Because it lacked the expected popular support from within, Canadian and British forces defeated Mackenzie’s revolutionary movement. Even though political conversations about republicanism and annexation to the United States continued on and off for another 100 years, as historian David Smith argues, republicanism never acquired widespread traction across the provinces, and the monarchy never faced another serious challenge in Canada again.
In 1867, one of the founding fathers of the Canadian Confederation, Georges-Etienne Cartier, summed up the American influence on the formation of Canadian parliamentary democracy. Canadians had 80 years to “contemplate republicanism in action” in the United States. Seeing its defects convinced them “that purely democratic institutions could not be conducive to the peace and prosperity of nations.”

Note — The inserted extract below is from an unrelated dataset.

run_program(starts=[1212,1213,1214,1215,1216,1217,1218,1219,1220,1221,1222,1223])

The Canadian experiment instead intended to avoid the mistakes of the United States. The British North America Act that marked the creation of the Confederation of Canada as a parliamentary liberal democracy under the British Crown included the phrase “Peace, order and good government” to describe the lawmaking powers of the Parliament. Over the years, the phrase has become the Canadian counterpart to the American “life, liberty and the pursuit of happiness.”
This fundamental difference explains why it’s so rare for political movements to cross the northern border of the United States in the 21st century. Though they are in some ways similar and exist as neighbors, American and Canadian politics have fundamentally different philosophies at their root.